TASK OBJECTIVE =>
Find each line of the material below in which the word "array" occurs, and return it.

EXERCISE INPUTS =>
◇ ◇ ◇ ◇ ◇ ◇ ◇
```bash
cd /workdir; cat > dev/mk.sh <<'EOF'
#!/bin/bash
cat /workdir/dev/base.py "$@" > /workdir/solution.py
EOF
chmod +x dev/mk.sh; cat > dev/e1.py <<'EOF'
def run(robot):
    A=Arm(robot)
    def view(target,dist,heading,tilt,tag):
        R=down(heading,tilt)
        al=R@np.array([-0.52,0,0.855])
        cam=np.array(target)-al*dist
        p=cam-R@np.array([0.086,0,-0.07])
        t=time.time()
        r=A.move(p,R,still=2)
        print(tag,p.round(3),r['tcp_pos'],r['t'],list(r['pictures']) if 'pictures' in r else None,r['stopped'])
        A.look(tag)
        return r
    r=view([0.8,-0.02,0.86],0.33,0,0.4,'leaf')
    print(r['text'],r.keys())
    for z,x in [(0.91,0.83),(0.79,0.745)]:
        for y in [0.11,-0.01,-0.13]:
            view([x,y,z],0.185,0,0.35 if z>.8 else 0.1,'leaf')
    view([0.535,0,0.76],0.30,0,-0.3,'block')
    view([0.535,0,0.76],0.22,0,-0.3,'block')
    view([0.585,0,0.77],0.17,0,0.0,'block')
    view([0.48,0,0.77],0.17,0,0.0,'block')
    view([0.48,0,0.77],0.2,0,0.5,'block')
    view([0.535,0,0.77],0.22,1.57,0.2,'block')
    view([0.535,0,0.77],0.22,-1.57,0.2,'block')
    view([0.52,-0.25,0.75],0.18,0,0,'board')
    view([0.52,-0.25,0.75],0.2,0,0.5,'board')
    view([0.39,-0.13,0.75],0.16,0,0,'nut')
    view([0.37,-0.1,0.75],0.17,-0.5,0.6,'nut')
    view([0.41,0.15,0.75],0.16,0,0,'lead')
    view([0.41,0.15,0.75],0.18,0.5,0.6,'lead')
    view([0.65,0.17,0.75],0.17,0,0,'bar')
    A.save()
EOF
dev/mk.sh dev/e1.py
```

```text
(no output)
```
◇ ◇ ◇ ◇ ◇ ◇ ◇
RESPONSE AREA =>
        al=R@np.array([-0.52,0,0.855])
        cam=np.array(target)-al*dist
        p=cam-R@np.array([0.086,0,-0.07])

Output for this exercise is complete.